Furthermore, I knew that I had to obtain at least a master’s in mathematics before I could

understand physics. So, after obtaining a bachelor’s degree in mathematics in 1994, I

proceeded to enter graduate school in mathematics the following fall.

The first two years of graduate school seemed to go by rather quickly, and I received

a master’s degree in the spring of 1996. During the second year, I was influenced the

most by Dr. Dinculeanu in his two-semester course on measure and integration theory.

Dr. Dinculeanu taught me how to write a mathematical proof. His style and teaching

mannerisms have left lasting impressions in me and guided me toward my ultimate

decision to work in the area of probability theory and stochastic processes.
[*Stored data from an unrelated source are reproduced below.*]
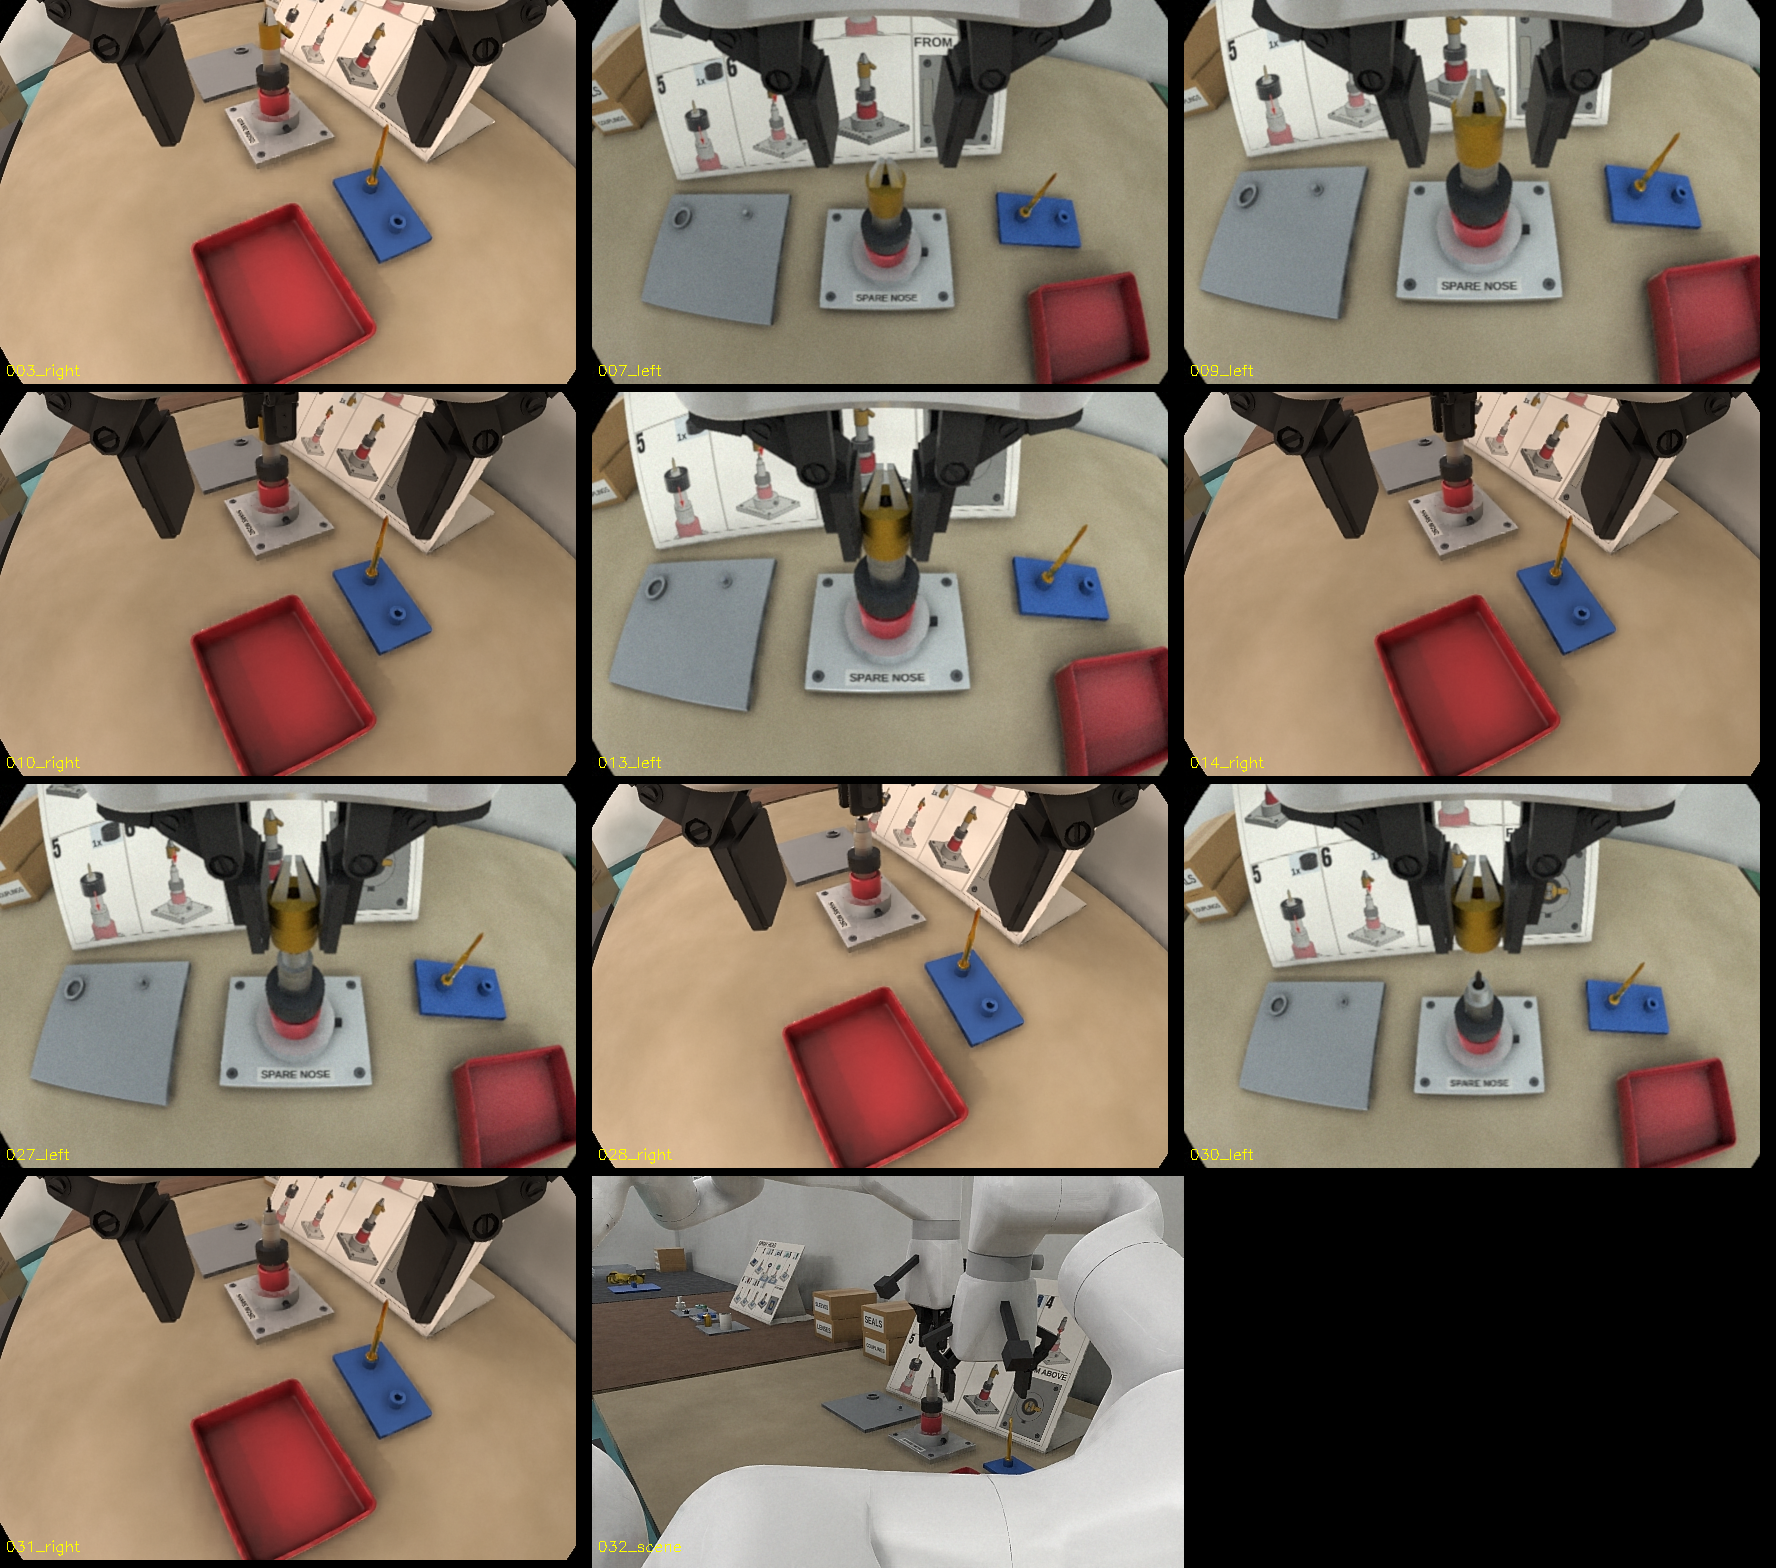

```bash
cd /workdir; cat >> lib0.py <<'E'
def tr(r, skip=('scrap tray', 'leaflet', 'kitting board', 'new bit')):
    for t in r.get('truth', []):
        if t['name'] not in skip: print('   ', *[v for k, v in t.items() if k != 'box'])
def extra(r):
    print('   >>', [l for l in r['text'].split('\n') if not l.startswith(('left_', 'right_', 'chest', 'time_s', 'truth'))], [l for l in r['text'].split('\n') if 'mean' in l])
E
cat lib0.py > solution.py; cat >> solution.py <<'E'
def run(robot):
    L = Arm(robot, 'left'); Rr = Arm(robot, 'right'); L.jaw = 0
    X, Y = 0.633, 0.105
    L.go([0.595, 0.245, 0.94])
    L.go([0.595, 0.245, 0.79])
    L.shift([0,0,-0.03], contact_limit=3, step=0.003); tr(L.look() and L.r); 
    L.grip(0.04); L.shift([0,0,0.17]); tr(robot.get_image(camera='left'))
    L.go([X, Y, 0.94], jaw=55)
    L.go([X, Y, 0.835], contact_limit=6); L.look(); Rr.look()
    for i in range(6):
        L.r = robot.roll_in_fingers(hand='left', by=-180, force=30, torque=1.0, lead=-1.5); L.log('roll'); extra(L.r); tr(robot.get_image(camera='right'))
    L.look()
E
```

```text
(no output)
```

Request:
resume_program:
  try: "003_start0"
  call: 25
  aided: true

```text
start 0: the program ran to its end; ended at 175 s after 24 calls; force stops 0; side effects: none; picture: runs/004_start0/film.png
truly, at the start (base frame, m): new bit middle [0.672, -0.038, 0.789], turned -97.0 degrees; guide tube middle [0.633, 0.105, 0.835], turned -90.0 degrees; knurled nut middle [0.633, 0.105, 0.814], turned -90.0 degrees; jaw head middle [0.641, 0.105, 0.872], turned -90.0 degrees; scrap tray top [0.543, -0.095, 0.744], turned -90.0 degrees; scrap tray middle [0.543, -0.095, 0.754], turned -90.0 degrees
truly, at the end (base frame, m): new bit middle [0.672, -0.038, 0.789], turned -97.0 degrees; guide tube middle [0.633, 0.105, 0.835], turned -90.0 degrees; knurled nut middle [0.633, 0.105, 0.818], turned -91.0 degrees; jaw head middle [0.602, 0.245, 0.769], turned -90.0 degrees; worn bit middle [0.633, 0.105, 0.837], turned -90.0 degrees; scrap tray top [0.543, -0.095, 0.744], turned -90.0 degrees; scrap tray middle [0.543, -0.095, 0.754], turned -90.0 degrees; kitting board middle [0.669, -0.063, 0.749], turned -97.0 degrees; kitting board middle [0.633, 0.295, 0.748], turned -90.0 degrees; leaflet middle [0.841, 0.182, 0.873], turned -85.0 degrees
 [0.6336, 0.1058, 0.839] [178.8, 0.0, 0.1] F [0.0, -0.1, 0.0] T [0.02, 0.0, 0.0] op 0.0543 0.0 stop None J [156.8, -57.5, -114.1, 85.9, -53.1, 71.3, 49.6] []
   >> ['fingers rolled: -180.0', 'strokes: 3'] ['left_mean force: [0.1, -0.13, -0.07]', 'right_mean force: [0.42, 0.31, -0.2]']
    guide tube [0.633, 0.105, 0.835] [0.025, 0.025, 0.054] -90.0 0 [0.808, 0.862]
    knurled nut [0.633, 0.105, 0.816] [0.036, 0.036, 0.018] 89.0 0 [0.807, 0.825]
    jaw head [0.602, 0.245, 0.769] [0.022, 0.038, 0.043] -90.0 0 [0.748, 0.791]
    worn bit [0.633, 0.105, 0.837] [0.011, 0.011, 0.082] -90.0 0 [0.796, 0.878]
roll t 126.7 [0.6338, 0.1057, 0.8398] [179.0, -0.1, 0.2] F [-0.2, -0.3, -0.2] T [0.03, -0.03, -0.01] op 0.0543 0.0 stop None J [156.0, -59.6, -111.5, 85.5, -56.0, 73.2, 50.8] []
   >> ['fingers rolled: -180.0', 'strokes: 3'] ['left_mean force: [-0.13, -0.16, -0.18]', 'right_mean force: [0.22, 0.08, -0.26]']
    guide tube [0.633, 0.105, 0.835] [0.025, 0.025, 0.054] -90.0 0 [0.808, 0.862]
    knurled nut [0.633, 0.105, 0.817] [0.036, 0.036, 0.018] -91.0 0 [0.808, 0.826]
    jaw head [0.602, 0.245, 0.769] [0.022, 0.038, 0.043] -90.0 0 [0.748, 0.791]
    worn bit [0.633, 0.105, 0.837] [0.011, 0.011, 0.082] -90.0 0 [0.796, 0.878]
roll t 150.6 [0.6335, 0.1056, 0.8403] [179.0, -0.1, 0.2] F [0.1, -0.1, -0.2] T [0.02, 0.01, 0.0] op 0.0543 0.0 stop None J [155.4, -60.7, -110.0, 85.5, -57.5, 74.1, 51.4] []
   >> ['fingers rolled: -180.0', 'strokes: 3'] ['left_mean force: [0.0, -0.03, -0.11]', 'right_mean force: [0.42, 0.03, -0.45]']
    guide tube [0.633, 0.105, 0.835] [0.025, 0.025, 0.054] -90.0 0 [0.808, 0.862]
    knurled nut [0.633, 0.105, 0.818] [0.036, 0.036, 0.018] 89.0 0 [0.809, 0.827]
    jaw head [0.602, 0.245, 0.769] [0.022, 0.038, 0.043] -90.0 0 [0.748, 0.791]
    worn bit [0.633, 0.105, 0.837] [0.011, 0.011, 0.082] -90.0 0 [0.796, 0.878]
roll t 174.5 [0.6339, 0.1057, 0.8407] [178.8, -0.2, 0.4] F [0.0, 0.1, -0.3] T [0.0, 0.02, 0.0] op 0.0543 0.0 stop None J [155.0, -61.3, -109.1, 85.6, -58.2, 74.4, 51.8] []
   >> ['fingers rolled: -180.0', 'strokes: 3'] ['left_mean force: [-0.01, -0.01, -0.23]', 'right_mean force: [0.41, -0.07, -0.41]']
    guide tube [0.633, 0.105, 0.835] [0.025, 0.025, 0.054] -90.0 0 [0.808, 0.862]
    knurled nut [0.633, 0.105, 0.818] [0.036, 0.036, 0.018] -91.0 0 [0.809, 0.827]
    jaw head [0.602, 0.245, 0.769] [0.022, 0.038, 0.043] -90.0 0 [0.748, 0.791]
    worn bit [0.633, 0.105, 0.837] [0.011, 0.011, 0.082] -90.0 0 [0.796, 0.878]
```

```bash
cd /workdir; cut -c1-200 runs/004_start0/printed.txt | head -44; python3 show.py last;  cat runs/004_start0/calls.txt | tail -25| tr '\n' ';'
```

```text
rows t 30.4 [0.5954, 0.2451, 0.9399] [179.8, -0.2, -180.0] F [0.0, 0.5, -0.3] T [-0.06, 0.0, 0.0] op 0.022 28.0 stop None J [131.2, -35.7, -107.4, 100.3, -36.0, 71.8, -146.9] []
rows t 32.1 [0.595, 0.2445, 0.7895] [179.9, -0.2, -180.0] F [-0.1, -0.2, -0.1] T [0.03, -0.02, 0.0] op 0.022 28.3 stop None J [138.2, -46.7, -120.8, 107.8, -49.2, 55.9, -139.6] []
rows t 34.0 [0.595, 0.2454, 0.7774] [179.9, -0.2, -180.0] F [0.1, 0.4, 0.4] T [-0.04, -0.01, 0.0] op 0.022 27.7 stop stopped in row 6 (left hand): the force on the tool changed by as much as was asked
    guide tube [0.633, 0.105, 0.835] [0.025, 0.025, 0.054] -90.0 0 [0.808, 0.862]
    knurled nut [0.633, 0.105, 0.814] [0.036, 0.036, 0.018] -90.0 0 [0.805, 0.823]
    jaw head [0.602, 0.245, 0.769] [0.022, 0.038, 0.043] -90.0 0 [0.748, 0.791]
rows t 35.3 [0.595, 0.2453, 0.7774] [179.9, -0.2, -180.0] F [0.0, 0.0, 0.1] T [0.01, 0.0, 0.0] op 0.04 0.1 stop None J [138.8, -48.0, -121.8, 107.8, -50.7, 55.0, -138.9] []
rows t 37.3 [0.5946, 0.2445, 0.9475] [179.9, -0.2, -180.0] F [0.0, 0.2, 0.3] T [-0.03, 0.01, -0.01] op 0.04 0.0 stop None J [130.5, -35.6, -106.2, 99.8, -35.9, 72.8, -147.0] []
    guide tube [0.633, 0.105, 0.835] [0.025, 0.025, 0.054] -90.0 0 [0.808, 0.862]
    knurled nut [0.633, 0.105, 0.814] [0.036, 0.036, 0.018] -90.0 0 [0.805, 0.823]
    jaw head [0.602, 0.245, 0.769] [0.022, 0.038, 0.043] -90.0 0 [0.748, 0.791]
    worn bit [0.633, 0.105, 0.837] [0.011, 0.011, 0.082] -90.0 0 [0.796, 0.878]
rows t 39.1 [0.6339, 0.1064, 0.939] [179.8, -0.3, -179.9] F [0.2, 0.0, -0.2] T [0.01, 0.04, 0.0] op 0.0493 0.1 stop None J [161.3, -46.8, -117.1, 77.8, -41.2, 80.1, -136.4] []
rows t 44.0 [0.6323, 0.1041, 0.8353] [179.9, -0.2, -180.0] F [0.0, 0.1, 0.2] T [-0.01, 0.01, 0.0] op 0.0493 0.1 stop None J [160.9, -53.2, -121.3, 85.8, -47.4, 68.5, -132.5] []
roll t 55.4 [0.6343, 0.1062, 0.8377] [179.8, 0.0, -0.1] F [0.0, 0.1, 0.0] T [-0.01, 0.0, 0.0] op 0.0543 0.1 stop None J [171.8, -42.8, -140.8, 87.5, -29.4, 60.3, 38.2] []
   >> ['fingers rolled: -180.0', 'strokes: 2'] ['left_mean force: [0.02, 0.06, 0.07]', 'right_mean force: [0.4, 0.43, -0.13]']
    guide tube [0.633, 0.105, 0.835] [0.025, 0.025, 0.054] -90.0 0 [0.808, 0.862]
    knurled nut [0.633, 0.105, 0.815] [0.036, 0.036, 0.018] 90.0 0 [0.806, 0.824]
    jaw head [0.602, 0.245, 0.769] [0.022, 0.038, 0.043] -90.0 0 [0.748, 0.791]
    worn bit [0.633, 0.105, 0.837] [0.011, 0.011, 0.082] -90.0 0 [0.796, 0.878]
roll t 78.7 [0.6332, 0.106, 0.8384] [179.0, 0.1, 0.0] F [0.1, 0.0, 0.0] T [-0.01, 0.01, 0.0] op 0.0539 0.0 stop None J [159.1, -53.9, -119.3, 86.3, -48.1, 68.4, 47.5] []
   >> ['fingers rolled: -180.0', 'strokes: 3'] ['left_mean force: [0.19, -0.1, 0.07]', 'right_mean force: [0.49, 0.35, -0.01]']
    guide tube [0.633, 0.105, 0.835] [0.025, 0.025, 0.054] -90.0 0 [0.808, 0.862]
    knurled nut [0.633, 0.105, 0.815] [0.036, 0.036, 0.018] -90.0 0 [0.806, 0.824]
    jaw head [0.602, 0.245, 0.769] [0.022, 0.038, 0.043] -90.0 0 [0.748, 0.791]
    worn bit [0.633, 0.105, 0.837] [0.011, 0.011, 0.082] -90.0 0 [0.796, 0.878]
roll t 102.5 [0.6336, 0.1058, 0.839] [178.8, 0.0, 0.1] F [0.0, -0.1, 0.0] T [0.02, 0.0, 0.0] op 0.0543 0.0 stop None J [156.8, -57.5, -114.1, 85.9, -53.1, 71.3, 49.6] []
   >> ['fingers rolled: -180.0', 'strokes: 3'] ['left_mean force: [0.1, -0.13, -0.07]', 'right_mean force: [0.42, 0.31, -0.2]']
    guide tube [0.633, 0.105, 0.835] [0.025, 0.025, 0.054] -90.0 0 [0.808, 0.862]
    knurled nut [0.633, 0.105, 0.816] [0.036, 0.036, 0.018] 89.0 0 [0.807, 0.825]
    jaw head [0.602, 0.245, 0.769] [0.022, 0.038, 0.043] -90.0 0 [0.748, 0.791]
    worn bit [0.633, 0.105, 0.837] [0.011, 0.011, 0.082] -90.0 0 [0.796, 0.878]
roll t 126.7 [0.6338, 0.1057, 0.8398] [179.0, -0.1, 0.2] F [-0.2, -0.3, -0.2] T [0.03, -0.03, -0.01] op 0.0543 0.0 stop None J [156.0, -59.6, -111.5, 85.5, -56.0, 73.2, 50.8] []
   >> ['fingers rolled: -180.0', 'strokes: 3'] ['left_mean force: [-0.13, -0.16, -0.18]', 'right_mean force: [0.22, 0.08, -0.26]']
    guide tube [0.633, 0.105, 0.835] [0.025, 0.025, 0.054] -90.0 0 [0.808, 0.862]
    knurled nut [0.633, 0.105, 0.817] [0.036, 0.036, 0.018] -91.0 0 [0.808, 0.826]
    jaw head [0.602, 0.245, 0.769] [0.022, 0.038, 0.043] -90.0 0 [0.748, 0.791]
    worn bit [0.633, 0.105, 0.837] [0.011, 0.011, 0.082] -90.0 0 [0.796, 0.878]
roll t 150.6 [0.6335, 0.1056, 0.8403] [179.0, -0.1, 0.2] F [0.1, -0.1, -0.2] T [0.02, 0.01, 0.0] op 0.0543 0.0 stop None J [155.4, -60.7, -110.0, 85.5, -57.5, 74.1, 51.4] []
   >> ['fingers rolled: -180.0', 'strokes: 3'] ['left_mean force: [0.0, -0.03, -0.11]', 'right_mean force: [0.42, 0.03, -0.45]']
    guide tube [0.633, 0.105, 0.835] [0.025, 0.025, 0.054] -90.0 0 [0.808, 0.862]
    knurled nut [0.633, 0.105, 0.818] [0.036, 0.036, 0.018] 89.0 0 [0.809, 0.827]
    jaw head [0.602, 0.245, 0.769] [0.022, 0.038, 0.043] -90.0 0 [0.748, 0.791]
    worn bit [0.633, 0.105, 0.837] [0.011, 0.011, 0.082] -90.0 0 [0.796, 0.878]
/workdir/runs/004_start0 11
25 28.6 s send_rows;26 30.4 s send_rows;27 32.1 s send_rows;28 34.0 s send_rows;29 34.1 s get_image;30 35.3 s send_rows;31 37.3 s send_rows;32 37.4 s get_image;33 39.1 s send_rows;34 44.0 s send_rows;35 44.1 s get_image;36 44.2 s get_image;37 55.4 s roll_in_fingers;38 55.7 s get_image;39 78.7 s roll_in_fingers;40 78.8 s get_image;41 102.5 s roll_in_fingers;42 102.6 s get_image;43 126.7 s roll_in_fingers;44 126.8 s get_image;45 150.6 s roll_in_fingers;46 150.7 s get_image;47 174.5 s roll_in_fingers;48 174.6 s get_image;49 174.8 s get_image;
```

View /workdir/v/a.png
In the spring of my third year of graduate school, I became somewhat disillusioned

with the poor job outlook for a mathematical physicist, and took a class called The

Mathematics of Financial Derivatives with my current advisor Dr. Glover. As I was

maturing mathematically, I realized that mathematics is more than the language of

physics. Mathematics is the language of order and structure itself. All structural

concepts begin as vague, creative thoughts which can only be tested when measured, and

can only be measured when expressed in the proper mathematical framework. Therefore,

I decided that I could write a dissertation in mathematical finance as well as gain an

understanding of the probabilistic nature of the universe. Of course, the prospect of a

starting six-figure salary on Wall Street had nothing to do with this decision at all.